Вторник, 04 Марта 2008 г. 20:46 + в цитатник
Цитата сообщения el_flaco Words and their Stories - Baloney

Baloney is a kind of sausage that many Americans eat often, usually in a sandwich. The word also has another meaning in English that is very different. It is used to describe something, usually something someone says, that is false or wrong or foolish.
Baloney sausage comes from the name of the Italian city, Bologna. The city is famous for its sausage, a mixture of smoked, spiced meat from cows and pigs. But Bologna sausage does not taste the same as beef or pork alone.
Some language experts think this different taste is responsible for the birth of the expression "baloney." Baloney is an idea or statement that is nothing like the truth, in the same way that bologna sausage tastes nothing like the meat that is used to make it.
Baloney is a word often used by politicians to describe the ideas of their opponents. A few years ago, during a campaign for the Democratic Presidential nomination, Senator Gary Hart described himself as a leader of the future. He called his opponent, former Vice President Walter Mondale, a candidate of the past. "Baloney," answered Mr. Mondale.
The expression has been used for years. Fifty years ago, a former Governor of New York state, Alfred Smith, criticized some claims by President Franklin Roosevelt about the successes of the Roosevelt administration. Mr. Smith said, "No matter how thin you slice it, it is still baloney."
A similar word has almost the same meaning as baloney. It even sounds almost the same. The word is blarney. It began in Ireland about 1600. The lord of Blarney castle, near Cork, agreed to surrender the castle to British troops. But he kept making excuses for postponing the surrender. And he made them sound like very good excuses. Finally Queen Elizabeth said, of the latest of his excuses, "This is just more of the same blarney."
The Irish castle now is famous for its Blarney stone.

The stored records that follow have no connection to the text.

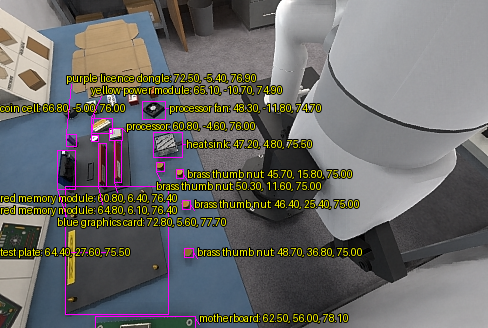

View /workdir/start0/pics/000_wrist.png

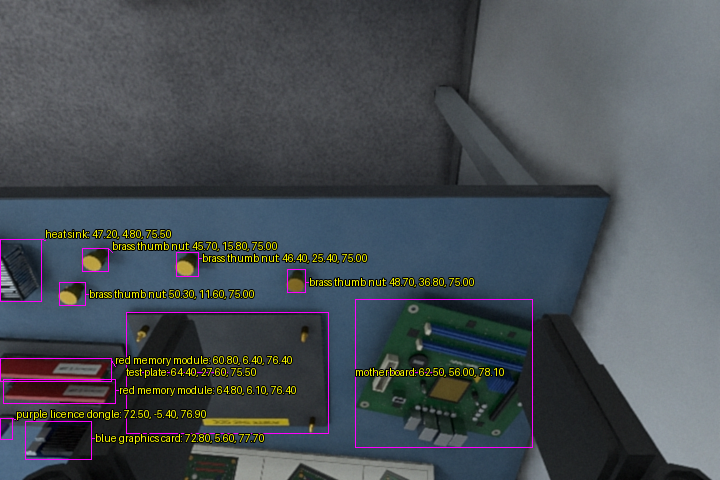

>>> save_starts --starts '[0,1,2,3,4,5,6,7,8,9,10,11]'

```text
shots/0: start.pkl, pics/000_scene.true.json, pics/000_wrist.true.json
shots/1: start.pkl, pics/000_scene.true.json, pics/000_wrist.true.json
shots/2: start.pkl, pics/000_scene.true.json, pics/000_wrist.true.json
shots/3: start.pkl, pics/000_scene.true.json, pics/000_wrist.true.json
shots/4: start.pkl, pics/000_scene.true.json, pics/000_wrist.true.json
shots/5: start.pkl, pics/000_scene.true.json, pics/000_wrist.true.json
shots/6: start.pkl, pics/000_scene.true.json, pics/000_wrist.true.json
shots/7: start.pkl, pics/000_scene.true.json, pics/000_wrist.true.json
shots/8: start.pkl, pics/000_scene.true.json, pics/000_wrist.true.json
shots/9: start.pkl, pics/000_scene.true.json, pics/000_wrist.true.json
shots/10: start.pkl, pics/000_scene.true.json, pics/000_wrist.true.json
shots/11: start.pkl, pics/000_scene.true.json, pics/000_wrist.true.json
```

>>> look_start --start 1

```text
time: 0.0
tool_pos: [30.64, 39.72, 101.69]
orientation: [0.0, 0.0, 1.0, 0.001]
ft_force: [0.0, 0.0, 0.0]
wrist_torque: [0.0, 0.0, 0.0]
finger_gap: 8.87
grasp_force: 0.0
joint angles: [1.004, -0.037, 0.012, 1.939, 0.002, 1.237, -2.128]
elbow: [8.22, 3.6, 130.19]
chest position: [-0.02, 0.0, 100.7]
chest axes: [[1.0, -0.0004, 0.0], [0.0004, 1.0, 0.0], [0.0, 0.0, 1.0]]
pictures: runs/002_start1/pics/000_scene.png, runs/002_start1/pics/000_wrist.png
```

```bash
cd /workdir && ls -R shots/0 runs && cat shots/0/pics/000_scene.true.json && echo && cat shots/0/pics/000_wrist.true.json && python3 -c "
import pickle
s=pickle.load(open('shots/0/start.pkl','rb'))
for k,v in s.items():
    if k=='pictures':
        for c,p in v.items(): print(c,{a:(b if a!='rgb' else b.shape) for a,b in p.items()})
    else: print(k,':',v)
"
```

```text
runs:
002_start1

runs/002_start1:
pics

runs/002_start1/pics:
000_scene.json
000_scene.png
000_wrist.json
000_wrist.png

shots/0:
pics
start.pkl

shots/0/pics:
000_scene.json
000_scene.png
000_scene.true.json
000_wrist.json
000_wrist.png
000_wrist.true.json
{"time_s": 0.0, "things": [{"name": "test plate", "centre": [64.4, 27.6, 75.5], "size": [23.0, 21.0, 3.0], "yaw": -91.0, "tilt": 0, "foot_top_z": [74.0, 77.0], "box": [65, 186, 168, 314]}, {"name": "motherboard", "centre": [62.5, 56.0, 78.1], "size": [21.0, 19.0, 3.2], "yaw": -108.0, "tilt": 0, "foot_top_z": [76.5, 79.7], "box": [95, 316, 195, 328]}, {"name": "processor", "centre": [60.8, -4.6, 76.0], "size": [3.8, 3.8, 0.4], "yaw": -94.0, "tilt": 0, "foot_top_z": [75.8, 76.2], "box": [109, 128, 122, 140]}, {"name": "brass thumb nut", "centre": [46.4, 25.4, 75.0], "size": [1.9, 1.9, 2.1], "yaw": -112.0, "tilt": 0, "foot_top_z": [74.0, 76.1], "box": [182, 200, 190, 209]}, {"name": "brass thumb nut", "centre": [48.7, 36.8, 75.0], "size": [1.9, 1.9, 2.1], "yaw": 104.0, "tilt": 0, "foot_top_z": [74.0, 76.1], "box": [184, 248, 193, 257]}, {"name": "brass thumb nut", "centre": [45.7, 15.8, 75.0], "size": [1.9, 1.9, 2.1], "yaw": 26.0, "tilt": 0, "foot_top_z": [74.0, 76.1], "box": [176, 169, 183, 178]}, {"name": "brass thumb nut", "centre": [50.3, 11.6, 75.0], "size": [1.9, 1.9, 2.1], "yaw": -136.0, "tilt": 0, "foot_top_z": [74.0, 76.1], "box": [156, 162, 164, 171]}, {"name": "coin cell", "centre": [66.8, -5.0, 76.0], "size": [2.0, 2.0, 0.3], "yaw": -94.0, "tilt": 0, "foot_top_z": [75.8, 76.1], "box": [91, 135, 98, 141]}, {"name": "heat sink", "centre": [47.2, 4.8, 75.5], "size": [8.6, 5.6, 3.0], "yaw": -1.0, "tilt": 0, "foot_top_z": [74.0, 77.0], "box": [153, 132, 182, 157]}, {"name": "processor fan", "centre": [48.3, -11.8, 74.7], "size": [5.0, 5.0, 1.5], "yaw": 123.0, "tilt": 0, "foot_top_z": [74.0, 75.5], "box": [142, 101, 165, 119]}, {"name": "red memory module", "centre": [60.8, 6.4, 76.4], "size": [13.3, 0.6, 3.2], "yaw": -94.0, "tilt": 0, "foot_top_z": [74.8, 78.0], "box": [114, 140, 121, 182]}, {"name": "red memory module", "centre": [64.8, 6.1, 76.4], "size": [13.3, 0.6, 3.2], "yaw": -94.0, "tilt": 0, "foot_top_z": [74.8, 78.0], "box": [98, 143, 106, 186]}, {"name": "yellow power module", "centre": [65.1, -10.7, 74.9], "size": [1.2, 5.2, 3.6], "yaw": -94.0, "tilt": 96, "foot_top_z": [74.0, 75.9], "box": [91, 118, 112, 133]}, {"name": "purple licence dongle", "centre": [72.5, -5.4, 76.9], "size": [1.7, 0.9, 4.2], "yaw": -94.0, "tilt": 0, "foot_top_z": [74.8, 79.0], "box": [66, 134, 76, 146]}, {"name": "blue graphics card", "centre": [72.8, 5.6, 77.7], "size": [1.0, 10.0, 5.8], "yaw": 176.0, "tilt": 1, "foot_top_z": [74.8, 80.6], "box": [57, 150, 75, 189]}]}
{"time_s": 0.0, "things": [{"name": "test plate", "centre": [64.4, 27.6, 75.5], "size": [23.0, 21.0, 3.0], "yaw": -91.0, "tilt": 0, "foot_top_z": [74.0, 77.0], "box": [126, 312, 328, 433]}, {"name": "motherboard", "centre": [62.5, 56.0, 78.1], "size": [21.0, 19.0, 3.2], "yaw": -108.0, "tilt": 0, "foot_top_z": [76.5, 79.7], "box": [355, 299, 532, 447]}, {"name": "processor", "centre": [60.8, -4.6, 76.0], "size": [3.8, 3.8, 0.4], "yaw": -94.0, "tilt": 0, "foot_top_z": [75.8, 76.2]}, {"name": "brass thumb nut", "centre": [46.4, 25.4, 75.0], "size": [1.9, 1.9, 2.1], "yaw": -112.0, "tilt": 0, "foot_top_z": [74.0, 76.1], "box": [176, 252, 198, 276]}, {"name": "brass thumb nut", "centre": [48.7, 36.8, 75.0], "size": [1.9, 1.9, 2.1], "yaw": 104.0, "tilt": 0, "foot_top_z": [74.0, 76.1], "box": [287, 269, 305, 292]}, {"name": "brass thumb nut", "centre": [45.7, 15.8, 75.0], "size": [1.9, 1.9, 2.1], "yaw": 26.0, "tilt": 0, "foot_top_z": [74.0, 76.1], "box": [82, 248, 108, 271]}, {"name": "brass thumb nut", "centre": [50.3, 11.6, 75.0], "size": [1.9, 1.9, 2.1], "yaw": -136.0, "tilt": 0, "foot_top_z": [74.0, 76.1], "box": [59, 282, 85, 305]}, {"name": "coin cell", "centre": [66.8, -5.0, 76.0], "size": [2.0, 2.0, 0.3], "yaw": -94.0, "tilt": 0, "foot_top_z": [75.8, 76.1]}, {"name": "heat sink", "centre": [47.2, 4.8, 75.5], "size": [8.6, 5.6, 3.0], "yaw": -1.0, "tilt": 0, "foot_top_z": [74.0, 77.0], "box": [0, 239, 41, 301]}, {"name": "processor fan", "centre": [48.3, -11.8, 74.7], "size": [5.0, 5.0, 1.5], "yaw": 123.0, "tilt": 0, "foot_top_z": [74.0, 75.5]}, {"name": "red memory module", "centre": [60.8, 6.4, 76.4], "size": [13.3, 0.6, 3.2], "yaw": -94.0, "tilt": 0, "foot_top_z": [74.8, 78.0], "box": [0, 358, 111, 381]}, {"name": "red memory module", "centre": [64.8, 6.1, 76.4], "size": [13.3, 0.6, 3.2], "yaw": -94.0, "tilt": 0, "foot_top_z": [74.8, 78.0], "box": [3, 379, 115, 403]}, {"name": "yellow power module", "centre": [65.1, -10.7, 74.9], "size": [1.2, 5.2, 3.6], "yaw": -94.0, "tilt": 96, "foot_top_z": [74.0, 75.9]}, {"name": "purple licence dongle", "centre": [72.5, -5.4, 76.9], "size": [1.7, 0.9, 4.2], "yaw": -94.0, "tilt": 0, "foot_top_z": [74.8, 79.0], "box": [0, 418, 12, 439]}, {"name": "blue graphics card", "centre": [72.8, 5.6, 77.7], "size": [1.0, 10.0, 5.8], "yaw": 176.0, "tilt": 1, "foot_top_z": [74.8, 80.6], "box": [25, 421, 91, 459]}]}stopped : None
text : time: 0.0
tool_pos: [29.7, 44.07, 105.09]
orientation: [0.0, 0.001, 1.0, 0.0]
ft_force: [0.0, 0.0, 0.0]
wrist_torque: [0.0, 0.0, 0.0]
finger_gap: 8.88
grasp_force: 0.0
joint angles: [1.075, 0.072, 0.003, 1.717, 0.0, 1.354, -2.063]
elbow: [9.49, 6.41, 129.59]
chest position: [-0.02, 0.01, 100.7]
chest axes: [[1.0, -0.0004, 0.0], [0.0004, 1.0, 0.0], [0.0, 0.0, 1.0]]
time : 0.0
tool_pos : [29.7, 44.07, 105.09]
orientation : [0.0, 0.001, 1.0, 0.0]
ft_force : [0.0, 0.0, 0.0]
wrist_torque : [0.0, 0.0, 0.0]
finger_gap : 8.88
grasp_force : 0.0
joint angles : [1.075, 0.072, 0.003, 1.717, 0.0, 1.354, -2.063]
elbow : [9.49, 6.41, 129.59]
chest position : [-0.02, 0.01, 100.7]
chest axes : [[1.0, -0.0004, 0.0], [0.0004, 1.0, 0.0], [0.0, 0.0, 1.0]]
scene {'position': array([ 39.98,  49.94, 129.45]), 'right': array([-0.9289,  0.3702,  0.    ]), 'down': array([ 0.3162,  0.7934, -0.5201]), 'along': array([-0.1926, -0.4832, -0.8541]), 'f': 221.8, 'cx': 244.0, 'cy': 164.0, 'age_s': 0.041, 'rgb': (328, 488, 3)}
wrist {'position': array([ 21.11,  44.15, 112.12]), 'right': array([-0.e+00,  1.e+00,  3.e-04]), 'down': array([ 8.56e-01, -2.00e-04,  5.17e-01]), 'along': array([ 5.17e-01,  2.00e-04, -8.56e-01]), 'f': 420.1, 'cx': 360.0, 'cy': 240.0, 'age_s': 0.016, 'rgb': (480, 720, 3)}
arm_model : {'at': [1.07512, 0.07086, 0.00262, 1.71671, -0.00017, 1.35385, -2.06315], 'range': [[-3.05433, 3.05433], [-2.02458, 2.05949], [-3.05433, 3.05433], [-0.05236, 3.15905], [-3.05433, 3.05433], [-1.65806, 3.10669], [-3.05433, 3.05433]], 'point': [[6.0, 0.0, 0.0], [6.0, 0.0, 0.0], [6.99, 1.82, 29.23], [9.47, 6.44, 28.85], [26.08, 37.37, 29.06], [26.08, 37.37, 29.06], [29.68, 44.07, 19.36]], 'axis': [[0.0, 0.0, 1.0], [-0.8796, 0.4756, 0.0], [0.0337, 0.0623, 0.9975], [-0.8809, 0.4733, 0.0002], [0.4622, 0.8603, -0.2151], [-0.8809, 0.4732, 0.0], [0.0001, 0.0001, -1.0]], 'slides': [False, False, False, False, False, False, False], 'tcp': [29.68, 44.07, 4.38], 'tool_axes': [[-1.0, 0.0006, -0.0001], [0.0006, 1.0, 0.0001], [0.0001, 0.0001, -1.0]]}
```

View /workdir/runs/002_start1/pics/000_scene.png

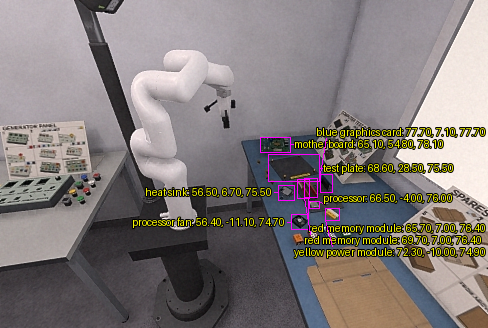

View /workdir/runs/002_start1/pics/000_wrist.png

Kissing the stone is thought to give a person special powers of speech. One who has kissed the Blarney stone, so the story goes, can speak words of praise so smoothly and sweetly that you believe them, even when you know they are false.
A former Roman Catholic bishop of New York City, Fulton Sheen, once explained, "Baloney is praise so thick it cannot be true, and blarney is praise so thin we like it."
Another expression is "pulling the wool over someone's eyes." It means to make someone believe something that is not true. The expression goes back to the days when men wore false hair or wigs similar to those worn by judges today in British courts. The word wool was a popular joking word for hair. If you pulled a man's wig over his eyes, he could not see what was happening. Today, when you "pull the wool over someone's eyes," he cannot see the truth.